BY ROD SMITH S
pecial to Kalamazoo Gazette
ALLEGAN TOWNSHIP, Mich. — As Allegan County schedules a joint meeting to iron out differences, the Allegan Township supervisor says the township’s informal petition drive to keep the jail downtown continues.
“We’re still taking names,” Supervisor Steve Schulz said. “We probably have a few hundred at least. I haven’t added them up.”
Schulz made those remarks following the Aug. 4 township board meeting in which he announced a joint meeting of the county, Allegan Township and Allegan city had been set for 7 p.m. Aug. 21 in the Karl Zimmerman Room of the Human Services Building at the County Services Complex at Dumont Lake.
“This is supposedly putting us together on the same page,” Schulz said. “Working together on any future issues that might arise.”
“I would anticipate probably more meetings to come,” he added.
In September, the county Board of Commissioners voted to locate its proposed jail at Dumont Lake, which is in Allegan Township. Two county commissioners and Allegan Township have argued that downtown Allegan is more efficient and less expensive, although nine other commissioners disagree. The Allegan Township board in June approved a resolution favoring keeping the proposed 400-bed jail downtown.
That includes an informal petition drive. Schulz said there’s a petition in a downtown Allegan restaurant and copies were sent to every township board.
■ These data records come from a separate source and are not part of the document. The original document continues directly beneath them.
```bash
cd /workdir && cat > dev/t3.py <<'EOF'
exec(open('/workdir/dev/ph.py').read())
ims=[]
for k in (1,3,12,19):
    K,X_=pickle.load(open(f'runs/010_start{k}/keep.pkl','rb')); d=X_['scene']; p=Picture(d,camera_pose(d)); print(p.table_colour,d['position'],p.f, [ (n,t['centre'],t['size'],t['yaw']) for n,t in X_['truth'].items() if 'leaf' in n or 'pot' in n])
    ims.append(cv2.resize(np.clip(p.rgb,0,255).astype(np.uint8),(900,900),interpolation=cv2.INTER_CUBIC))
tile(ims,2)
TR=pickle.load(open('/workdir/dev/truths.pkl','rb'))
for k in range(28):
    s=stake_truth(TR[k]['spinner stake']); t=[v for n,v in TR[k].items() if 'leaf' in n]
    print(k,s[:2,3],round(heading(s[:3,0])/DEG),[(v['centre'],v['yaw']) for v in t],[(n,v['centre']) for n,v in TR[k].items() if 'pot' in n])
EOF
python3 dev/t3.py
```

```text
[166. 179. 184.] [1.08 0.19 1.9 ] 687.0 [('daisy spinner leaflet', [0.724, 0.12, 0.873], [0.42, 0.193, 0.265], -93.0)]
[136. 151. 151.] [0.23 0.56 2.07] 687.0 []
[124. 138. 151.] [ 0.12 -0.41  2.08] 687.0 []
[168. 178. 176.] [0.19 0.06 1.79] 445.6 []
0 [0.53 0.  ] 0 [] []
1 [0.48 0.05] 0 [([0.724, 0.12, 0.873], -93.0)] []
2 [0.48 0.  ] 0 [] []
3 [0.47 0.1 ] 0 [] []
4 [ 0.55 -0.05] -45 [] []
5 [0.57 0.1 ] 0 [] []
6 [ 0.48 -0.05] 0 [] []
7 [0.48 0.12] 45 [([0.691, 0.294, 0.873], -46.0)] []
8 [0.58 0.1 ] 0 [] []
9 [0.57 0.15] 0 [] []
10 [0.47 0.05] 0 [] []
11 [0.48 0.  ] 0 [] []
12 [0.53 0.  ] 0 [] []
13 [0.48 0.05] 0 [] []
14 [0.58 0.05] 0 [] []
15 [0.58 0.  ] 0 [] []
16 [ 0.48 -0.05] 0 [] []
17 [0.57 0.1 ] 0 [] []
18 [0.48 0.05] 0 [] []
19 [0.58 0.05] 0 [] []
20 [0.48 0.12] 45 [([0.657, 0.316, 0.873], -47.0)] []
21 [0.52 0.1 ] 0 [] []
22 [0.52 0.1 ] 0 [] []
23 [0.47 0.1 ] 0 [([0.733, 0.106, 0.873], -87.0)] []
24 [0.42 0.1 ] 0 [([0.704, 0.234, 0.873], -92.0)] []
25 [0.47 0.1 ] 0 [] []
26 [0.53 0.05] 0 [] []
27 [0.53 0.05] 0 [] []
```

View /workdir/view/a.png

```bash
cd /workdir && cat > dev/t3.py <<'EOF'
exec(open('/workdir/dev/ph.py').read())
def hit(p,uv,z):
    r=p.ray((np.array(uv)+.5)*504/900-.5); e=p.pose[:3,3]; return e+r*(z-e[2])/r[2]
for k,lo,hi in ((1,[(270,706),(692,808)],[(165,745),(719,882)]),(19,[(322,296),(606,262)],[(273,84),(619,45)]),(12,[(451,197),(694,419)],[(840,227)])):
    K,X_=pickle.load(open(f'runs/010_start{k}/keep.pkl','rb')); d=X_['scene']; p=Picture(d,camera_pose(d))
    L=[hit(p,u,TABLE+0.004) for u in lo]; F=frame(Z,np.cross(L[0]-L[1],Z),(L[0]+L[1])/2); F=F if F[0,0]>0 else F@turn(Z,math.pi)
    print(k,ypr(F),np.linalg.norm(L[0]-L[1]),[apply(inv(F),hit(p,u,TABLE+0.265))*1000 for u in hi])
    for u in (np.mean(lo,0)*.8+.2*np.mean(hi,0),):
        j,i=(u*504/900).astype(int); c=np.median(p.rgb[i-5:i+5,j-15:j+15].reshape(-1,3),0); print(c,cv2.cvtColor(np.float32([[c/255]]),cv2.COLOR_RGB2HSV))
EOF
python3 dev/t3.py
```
Schulz has said he thinks thousands of people want to see a downtown jail rather than one out in the country.
The current jail located in downtown Allegan has 173 beds. In 2006 the average daily census was 165 and it was considered to be overcrowded more than a fifth of the time. In the past there have been overcrowding emergencies where prisoners were let go before they finished their sentences.
Alternative-sentencing programs have kept some people from being jailed since that time, but the number of inmates keeps growing.
The jail also has been criticized as unsafe for inmates and staff with little room for rehabilitative programs or to classify inmates. The situation has generated lawsuits.